目前栽培稻优良基因贫乏，遗传多样性低造成难以大幅增产。而丰富的野生稻物种可为栽培稻遗传改良及进化研究提供宝贵资源。在“利用远缘杂交和多倍体双重优势选育超级稻”策略的指导下，前期成功构建栽培稻与斑点野生稻不同基因组构成的杂种体系（AB、AAB、AABB、AAAB、AAAABB），获知不同材料间表型差异明显。在此基础上，本研究将从减数分裂行为，基因组同源性与相互作用，花粉、胚囊及胚胎发育，基因差异表达等方面系统研究各材料的遗传特性，并综合关联分析差异机制，确定最具进化优势的倍性水平和基因组构成，评估不同材料的应用价值。研究结果在理论上可为揭示稻属物种基因组间的进化关系、整体基因组转移后基因组间的相互作用、基因组构成的平衡性在异源多倍体化过程中的关键作用等提供重要资料；在实践上则可明确不同材料的应用方向和价值，为野生稻种质资源充分利用、异源多倍体水稻育种及远缘杂种优势利用提供理论基础和方法指导。

本研究以栽培稻（AA）与斑点野生稻（BB）为基础构建不同基因组构成系列材料AB、AAB、AABB、AAAB、AAAABB，并从基因组构成及同源性、形态及农艺性状、气孔及光合生理特性、花粉母细胞减数分裂行为、花粉育性与活力、转录组测序及基因差异表达分析等方面系统研究了各材料的遗传特性及差异。

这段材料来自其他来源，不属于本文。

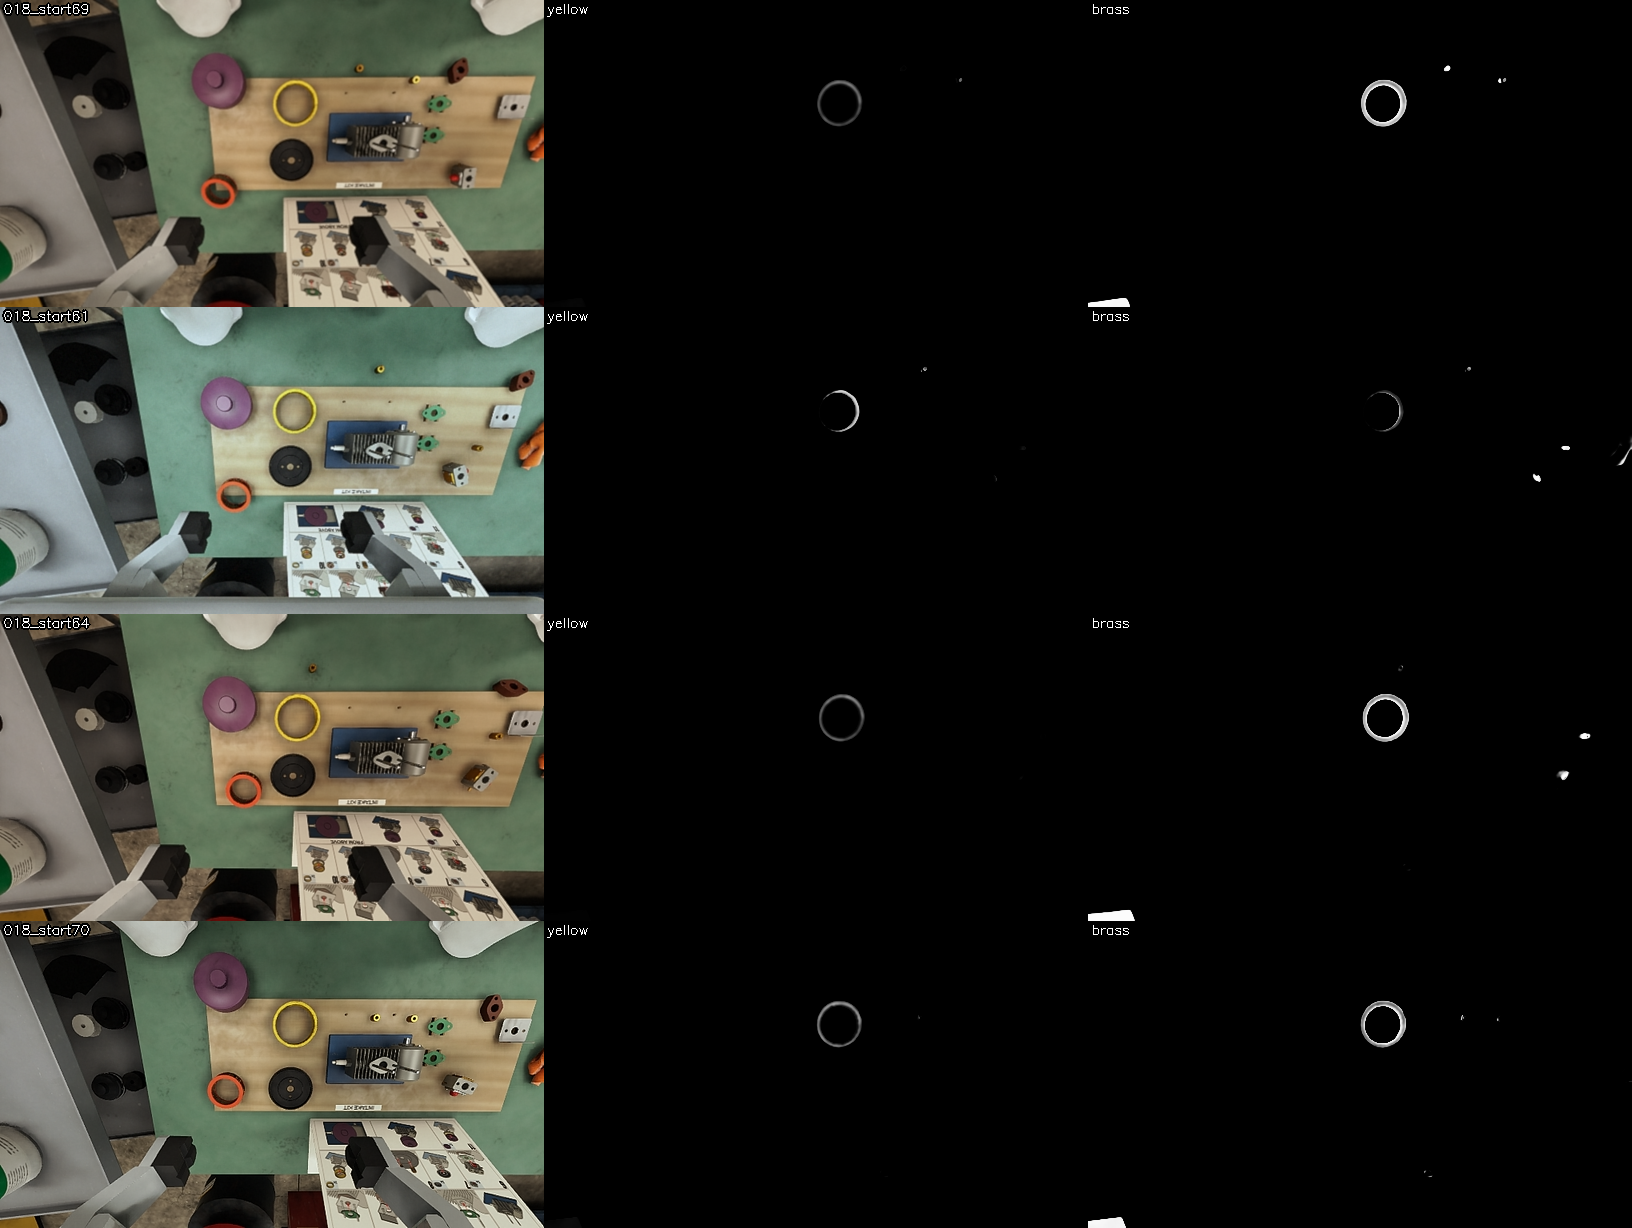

GISH证实了杂种的真实性，减数分裂时期GISH发现A、B基因组染色体之间存在异配二价体，说明A、B基因组存在部分同源性，这为通过远缘杂交将斑点野生稻基因转移到栽培稻提供了遗传基础。形态上，不同倍性材料随着染色体组数倍增，具有籽粒变大、分蘖减少、茎秆变粗等变化趋势；同倍性而染色体组构成不同的材料，也存在较大差异。不同材料气孔大小随倍性增加而增大，气孔密度随倍性增加而减小，叶绿体含量随倍性增高有增加的趋势。随着倍性的增加，净光合作用速率有增加的趋势；同一倍性条件下，基因组构成不同，净光合速率也不相同。减数分裂行为研究显示，AB、AAB、AAAB减数分裂过程中染色体配对紊乱，高频率出现单价体、三价体等不正常配对形式，染色体分离过程中出现大量落后染色体。AABB的减数分裂最正常，其可育性也是最好的，说明基因组平衡性的重要性。花粉育性与活力观察表明，杂种AB几乎没有可育和有活力的花粉，绝大部分为典败花粉；杂种AAB、AAAB、AAAABB偶尔出现可育和有活力的花粉；AABB的可育花粉率和有活力花粉率最高。研究还对全部材料进行了转录组测序，对AB、AABB和AAAB，进行了全长转录组测序，获得基因差异表达和基因功能注释方面的丰富信息。另外，还进行了栽野杂种与栽培稻回交利用探索，发现通过不育杂种与栽培稻进一步回交可以获得回交后代，这为创造栽野异附加系、异代换系、易位系等育种中间材料及具有基础研究价值的材料创造了条件，为野生稻有利基因的利用奠定了基础，异源多倍体水稻的创造和利用为水稻育种开辟了新途径。